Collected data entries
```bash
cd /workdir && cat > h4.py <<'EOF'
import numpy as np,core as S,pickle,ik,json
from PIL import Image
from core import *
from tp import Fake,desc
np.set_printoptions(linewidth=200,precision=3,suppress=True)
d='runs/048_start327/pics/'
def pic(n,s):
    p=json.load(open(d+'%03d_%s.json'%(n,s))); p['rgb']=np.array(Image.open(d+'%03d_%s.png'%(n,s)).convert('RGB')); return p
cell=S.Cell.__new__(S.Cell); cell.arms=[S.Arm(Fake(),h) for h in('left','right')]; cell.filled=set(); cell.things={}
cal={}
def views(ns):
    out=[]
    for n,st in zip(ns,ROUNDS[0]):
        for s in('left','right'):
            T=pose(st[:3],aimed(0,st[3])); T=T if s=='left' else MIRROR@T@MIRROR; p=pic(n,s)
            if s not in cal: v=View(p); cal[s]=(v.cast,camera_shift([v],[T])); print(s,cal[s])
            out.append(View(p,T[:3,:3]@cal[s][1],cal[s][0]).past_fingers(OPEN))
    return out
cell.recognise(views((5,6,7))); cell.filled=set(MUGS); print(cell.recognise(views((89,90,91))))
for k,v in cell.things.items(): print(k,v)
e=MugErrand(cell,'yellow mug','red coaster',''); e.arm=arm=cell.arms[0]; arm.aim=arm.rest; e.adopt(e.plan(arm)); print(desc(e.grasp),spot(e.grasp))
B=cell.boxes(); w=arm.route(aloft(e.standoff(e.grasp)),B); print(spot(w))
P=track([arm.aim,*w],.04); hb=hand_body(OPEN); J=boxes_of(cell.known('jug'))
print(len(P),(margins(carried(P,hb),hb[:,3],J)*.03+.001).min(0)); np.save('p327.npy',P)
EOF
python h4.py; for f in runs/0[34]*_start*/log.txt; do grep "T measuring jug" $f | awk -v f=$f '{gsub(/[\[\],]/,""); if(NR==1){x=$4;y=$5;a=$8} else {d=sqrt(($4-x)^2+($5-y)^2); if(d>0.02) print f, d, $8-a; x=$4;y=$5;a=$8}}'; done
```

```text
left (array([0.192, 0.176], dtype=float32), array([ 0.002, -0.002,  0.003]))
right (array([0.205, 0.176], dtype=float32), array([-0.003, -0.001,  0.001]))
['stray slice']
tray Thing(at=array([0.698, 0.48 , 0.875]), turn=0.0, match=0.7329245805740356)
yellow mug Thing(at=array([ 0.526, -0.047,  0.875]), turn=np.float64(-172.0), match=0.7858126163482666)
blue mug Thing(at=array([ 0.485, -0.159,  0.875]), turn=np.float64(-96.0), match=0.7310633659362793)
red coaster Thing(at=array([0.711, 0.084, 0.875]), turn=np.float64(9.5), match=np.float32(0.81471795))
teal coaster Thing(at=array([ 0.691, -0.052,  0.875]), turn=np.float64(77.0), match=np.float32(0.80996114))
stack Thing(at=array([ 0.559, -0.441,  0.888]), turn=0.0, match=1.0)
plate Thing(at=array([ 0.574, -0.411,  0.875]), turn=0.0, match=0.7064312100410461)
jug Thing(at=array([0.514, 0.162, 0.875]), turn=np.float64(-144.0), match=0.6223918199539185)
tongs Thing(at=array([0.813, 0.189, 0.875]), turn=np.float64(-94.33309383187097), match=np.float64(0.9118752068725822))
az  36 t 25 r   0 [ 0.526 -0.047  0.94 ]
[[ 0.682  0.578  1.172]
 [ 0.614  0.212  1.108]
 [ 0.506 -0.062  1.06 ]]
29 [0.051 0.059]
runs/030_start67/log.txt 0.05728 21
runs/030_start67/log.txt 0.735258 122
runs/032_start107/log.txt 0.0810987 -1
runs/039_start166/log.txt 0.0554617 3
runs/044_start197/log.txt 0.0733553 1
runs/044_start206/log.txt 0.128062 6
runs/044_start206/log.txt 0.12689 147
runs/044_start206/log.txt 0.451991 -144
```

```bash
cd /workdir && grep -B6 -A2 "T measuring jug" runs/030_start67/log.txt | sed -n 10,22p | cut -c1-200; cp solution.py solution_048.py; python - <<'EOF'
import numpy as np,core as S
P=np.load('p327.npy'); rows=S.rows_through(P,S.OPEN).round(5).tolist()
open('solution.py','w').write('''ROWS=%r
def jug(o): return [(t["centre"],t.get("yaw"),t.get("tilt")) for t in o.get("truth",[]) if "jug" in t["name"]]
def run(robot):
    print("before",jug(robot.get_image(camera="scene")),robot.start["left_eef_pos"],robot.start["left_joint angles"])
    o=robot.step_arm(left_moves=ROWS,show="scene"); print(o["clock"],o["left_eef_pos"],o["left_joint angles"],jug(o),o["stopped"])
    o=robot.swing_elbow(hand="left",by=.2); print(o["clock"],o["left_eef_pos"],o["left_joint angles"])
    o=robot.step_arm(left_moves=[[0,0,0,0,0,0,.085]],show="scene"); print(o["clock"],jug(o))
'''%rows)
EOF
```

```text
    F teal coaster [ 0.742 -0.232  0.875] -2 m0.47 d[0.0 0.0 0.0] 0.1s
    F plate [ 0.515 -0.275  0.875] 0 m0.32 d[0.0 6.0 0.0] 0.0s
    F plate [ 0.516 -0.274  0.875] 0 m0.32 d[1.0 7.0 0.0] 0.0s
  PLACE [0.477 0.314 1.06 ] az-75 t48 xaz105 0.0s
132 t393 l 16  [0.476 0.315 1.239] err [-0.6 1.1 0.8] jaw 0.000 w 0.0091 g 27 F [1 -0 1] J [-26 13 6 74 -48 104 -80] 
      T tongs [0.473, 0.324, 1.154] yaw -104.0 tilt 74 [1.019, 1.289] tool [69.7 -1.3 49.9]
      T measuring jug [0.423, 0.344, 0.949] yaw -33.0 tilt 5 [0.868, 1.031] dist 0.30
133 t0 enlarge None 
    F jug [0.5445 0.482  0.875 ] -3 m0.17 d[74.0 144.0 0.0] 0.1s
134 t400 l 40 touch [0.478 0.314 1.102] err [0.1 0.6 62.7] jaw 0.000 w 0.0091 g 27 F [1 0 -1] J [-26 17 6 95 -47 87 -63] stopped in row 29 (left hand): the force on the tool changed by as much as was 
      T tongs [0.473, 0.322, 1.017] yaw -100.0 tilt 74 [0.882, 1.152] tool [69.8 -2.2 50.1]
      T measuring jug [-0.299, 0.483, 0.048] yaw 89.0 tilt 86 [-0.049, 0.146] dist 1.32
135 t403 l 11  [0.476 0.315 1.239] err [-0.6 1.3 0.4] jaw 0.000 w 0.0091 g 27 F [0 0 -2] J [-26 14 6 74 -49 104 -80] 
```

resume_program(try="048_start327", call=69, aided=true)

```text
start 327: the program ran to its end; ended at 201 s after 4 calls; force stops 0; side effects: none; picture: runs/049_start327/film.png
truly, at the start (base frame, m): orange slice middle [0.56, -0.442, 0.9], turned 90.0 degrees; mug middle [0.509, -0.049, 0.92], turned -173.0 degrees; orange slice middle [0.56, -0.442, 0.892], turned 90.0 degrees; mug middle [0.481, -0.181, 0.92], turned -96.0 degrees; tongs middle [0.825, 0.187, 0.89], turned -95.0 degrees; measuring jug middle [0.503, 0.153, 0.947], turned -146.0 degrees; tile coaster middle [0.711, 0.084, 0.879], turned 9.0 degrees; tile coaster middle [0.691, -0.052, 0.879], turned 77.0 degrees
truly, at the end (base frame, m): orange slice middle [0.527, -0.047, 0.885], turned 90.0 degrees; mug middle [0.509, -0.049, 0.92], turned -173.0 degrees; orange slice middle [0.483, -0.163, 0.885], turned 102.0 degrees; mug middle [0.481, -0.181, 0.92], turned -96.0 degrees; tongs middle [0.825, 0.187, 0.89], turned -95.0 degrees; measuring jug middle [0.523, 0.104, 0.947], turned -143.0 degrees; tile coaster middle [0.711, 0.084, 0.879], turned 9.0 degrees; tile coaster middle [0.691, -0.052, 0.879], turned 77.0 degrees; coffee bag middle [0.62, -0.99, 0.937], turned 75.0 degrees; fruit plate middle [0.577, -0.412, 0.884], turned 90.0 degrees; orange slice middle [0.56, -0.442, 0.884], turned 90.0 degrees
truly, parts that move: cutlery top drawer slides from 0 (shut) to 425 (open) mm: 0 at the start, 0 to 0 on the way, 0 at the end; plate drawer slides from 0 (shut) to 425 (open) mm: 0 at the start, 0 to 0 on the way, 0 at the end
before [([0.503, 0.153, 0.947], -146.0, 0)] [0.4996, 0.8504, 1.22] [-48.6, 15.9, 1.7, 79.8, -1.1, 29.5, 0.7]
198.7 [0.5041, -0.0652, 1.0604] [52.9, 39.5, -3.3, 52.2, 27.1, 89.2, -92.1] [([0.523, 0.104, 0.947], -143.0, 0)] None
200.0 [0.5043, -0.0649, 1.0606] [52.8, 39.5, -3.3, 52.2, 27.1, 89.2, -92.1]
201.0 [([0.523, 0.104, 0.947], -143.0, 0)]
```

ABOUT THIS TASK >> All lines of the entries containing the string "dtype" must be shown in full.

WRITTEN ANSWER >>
left (array([0.192, 0.176], dtype=float32), array([ 0.002, -0.002,  0.003]))
right (array([0.205, 0.176], dtype=float32), array([-0.003, -0.001,  0.001]))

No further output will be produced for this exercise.